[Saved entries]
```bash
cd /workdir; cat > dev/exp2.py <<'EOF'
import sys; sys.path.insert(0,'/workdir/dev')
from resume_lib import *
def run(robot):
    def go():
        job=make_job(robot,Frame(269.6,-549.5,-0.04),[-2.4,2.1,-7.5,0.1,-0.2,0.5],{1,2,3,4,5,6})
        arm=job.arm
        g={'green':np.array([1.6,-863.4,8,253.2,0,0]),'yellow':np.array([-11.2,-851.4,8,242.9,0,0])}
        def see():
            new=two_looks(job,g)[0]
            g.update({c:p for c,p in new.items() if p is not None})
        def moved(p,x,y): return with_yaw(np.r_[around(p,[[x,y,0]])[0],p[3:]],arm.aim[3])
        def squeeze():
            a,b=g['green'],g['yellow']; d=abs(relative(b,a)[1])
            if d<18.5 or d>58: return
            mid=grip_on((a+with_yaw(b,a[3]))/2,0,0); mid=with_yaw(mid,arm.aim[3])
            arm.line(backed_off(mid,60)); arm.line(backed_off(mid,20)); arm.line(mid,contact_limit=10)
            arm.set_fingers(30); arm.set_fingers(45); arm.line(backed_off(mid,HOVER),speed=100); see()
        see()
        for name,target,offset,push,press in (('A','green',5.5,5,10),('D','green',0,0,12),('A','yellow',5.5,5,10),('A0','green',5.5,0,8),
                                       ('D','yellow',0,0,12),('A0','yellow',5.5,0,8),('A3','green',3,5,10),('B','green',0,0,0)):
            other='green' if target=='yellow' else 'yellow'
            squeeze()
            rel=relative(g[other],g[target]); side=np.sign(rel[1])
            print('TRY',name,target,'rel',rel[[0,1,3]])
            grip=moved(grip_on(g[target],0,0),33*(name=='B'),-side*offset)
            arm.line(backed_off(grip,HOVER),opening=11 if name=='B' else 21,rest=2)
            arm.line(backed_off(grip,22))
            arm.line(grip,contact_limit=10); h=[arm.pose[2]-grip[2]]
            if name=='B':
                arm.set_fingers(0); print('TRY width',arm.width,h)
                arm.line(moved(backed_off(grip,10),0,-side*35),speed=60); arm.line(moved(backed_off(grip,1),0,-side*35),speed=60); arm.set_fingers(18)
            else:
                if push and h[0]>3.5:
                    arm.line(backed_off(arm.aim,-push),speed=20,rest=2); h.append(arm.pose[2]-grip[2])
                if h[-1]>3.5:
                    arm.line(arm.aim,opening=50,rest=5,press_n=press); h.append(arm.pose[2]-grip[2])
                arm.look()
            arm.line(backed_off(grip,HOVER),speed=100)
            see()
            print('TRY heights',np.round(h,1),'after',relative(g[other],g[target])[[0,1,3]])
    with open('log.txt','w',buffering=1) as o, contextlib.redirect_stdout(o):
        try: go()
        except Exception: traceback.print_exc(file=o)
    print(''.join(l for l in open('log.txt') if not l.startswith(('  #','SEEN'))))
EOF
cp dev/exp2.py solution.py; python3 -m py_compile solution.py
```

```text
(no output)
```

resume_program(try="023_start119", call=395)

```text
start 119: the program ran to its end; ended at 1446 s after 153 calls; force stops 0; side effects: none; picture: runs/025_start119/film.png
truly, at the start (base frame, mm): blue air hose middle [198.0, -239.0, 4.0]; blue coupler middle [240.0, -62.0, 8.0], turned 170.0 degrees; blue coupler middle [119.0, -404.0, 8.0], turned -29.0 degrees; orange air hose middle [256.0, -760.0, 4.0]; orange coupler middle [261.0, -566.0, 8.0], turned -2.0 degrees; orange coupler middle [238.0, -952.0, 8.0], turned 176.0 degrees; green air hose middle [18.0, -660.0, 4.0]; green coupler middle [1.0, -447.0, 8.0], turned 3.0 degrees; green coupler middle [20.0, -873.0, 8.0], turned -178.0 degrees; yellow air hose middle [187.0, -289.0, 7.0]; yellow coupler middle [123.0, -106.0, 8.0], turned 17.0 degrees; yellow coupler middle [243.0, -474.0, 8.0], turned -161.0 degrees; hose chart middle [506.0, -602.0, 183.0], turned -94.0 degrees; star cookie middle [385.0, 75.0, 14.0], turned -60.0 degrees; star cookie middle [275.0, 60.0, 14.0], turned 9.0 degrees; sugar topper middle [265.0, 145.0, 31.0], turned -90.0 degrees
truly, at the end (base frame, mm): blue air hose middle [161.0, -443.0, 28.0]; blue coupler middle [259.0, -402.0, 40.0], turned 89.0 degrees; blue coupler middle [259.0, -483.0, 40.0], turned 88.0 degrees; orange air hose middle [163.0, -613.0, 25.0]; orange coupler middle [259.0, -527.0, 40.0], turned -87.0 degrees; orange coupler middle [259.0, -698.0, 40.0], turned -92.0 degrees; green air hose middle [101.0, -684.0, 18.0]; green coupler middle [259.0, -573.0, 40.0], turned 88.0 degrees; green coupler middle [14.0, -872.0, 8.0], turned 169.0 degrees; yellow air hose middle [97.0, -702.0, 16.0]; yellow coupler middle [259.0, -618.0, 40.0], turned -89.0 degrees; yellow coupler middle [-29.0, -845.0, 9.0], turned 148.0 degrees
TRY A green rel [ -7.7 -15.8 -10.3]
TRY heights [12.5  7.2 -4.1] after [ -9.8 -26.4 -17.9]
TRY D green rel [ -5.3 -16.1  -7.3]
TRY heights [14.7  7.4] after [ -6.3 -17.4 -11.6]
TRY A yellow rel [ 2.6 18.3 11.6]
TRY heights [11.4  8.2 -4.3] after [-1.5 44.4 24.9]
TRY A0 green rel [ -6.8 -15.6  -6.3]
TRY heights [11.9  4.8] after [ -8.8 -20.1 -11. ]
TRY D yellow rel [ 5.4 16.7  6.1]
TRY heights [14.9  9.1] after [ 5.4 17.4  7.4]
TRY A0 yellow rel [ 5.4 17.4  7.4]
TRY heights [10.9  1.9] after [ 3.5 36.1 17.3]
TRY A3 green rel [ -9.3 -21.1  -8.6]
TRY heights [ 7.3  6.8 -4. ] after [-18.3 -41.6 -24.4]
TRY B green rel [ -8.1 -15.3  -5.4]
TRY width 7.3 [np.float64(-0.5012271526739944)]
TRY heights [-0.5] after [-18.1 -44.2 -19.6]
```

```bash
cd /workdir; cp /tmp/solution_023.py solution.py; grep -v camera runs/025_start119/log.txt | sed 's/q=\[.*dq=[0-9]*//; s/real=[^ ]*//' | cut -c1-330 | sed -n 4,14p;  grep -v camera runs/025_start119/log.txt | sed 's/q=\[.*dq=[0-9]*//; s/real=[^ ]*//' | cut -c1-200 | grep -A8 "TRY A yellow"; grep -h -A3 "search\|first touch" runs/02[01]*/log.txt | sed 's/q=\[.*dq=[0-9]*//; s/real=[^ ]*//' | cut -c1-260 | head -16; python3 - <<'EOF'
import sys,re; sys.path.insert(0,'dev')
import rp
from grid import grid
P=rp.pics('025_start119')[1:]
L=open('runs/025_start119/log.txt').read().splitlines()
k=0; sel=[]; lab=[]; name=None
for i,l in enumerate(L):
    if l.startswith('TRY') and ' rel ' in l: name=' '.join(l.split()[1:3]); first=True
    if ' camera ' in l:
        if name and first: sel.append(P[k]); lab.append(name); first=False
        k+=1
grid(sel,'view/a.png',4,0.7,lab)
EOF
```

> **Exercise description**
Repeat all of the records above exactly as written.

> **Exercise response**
```bash
cd /workdir; cat > dev/exp2.py <<'EOF'
import sys; sys.path.insert(0,'/workdir/dev')
from resume_lib import *
def run(robot):
    def go():
        job=make_job(robot,Frame(269.6,-549.5,-0.04),[-2.4,2.1,-7.5,0.1,-0.2,0.5],{1,2,3,4,5,6})
        arm=job.arm
        g={'green':np.array([1.6,-863.4,8,253.2,0,0]),'yellow':np.array([-11.2,-851.4,8,242.9,0,0])}
        def see():
            new=two_looks(job,g)[0]
            g.update({c:p for c,p in new.items() if p is not None})
        def moved(p,x,y): return with_yaw(np.r_[around(p,[[x,y,0]])[0],p[3:]],arm.aim[3])
        def squeeze():
            a,b=g['green'],g['yellow']; d=abs(relative(b,a)[1])
            if d<18.5 or d>58: return
            mid=grip_on((a+with_yaw(b,a[3]))/2,0,0); mid=with_yaw(mid,arm.aim[3])
            arm.line(backed_off(mid,60)); arm.line(backed_off(mid,20)); arm.line(mid,contact_limit=10)
            arm.set_fingers(30); arm.set_fingers(45); arm.line(backed_off(mid,HOVER),speed=100); see()
        see()
        for name,target,offset,push,press in (('A','green',5.5,5,10),('D','green',0,0,12),('A','yellow',5.5,5,10),('A0','green',5.5,0,8),
                                       ('D','yellow',0,0,12),('A0','yellow',5.5,0,8),('A3','green',3,5,10),('B','green',0,0,0)):
            other='green' if target=='yellow' else 'yellow'
            squeeze()
            rel=relative(g[other],g[target]); side=np.sign(rel[1])
            print('TRY',name,target,'rel',rel[[0,1,3]])
            grip=moved(grip_on(g[target],0,0),33*(name=='B'),-side*offset)
            arm.line(backed_off(grip,HOVER),opening=11 if name=='B' else 21,rest=2)
            arm.line(backed_off(grip,22))
            arm.line(grip,contact_limit=10); h=[arm.pose[2]-grip[2]]
            if name=='B':
                arm.set_fingers(0); print('TRY width',arm.width,h)
                arm.line(moved(backed_off(grip,10),0,-side*35),speed=60); arm.line(moved(backed_off(grip,1),0,-side*35),speed=60); arm.set_fingers(18)
            else:
                if push and h[0]>3.5:
                    arm.line(backed_off(arm.aim,-push),speed=20,rest=2); h.append(arm.pose[2]-grip[2])
                if h[-1]>3.5:
                    arm.line(arm.aim,opening=50,rest=5,press_n=press); h.append(arm.pose[2]-grip[2])
                arm.look()
            arm.line(backed_off(grip,HOVER),speed=100)
            see()
            print('TRY heights',np.round(h,1),'after',relative(g[other],g[target])[[0,1,3]])
    with open('log.txt','w',buffering=1) as o, contextlib.redirect_stdout(o):
        try: go()
        except Exception: traceback.print_exc(file=o)
    print(''.join(l for l in open('log.txt') if not l.startswith(('  #','SEEN'))))
EOF
cp dev/exp2.py solution.py; python3 -m py_compile solution.py
```

```text
(no output)
```

resume_program(try="023_start119", call=395)

```text
start 119: the program ran to its end; ended at 1446 s after 153 calls; force stops 0; side effects: none; picture: runs/025_start119/film.png
truly, at the start (base frame, mm): blue air hose middle [198.0, -239.0, 4.0]; blue coupler middle [240.0, -62.0, 8.0], turned 170.0 degrees; blue coupler middle [119.0, -404.0, 8.0], turned -29.0 degrees; orange air hose middle [256.0, -760.0, 4.0]; orange coupler middle [261.0, -566.0, 8.0], turned -2.0 degrees; orange coupler middle [238.0, -952.0, 8.0], turned 176.0 degrees; green air hose middle [18.0, -660.0, 4.0]; green coupler middle [1.0, -447.0, 8.0], turned 3.0 degrees; green coupler middle [20.0, -873.0, 8.0], turned -178.0 degrees; yellow air hose middle [187.0, -289.0, 7.0]; yellow coupler middle [123.0, -106.0, 8.0], turned 17.0 degrees; yellow coupler middle [243.0, -474.0, 8.0], turned -161.0 degrees; hose chart middle [506.0, -602.0, 183.0], turned -94.0 degrees; star cookie middle [385.0, 75.0, 14.0], turned -60.0 degrees; star cookie middle [275.0, 60.0, 14.0], turned 9.0 degrees; sugar topper middle [265.0, 145.0, 31.0], turned -90.0 degrees
truly, at the end (base frame, mm): blue air hose middle [161.0, -443.0, 28.0]; blue coupler middle [259.0, -402.0, 40.0], turned 89.0 degrees; blue coupler middle [259.0, -483.0, 40.0], turned 88.0 degrees; orange air hose middle [163.0, -613.0, 25.0]; orange coupler middle [259.0, -527.0, 40.0], turned -87.0 degrees; orange coupler middle [259.0, -698.0, 40.0], turned -92.0 degrees; green air hose middle [101.0, -684.0, 18.0]; green coupler middle [259.0, -573.0, 40.0], turned 88.0 degrees; green coupler middle [14.0, -872.0, 8.0], turned 169.0 degrees; yellow air hose middle [97.0, -702.0, 16.0]; yellow coupler middle [259.0, -618.0, 40.0], turned -89.0 degrees; yellow coupler middle [-29.0, -845.0, 9.0], turned 148.0 degrees
TRY A green rel [ -7.7 -15.8 -10.3]
TRY heights [12.5  7.2 -4.1] after [ -9.8 -26.4 -17.9]
TRY D green rel [ -5.3 -16.1  -7.3]
TRY heights [14.7  7.4] after [ -6.3 -17.4 -11.6]
TRY A yellow rel [ 2.6 18.3 11.6]
TRY heights [11.4  8.2 -4.3] after [-1.5 44.4 24.9]
TRY A0 green rel [ -6.8 -15.6  -6.3]
TRY heights [11.9  4.8] after [ -8.8 -20.1 -11. ]
TRY D yellow rel [ 5.4 16.7  6.1]
TRY heights [14.9  9.1] after [ 5.4 17.4  7.4]
TRY A0 yellow rel [ 5.4 17.4  7.4]
TRY heights [10.9  1.9] after [ 3.5 36.1 17.3]
TRY A3 green rel [ -9.3 -21.1  -8.6]
TRY heights [ 7.3  6.8 -4. ] after [-18.3 -41.6 -24.4]
TRY B green rel [ -8.1 -15.3  -5.4]
TRY width 7.3 [np.float64(-0.5012271526739944)]
TRY heights [-0.5] after [-18.1 -44.2 -19.6]
```

```bash
cd /workdir; cp /tmp/solution_023.py solution.py; grep -v camera runs/025_start119/log.txt | sed 's/q=\[.*dq=[0-9]*//; s/real=[^ ]*//' | cut -c1-330 | sed -n 4,14p;  grep -v camera runs/025_start119/log.txt | sed 's/q=\[.*dq=[0-9]*//; s/real=[^ ]*//' | cut -c1-200 | grep -A8 "TRY A yellow"; grep -h -A3 "search\|first touch" runs/02[01]*/log.txt | sed 's/q=\[.*dq=[0-9]*//; s/real=[^ ]*//' | cut -c1-260 | head -16; python3 - <<'EOF'
import sys,re; sys.path.insert(0,'dev')
import rp
from grid import grid
P=rp.pics('025_start119')[1:]
L=open('runs/025_start119/log.txt').read().splitlines()
k=0; sel=[]; lab=[]; name=None
for i,l in enumerate(L):
    if l.startswith('TRY') and ' rel ' in l: name=' '.join(l.split()[1:3]); first=True
    if ' camera ' in l:
        if name and first: sel.append(P[k]); lab.append(name); first=False
        k+=1
grid(sel,'view/a.png',4,0.7,lab)
EOF
```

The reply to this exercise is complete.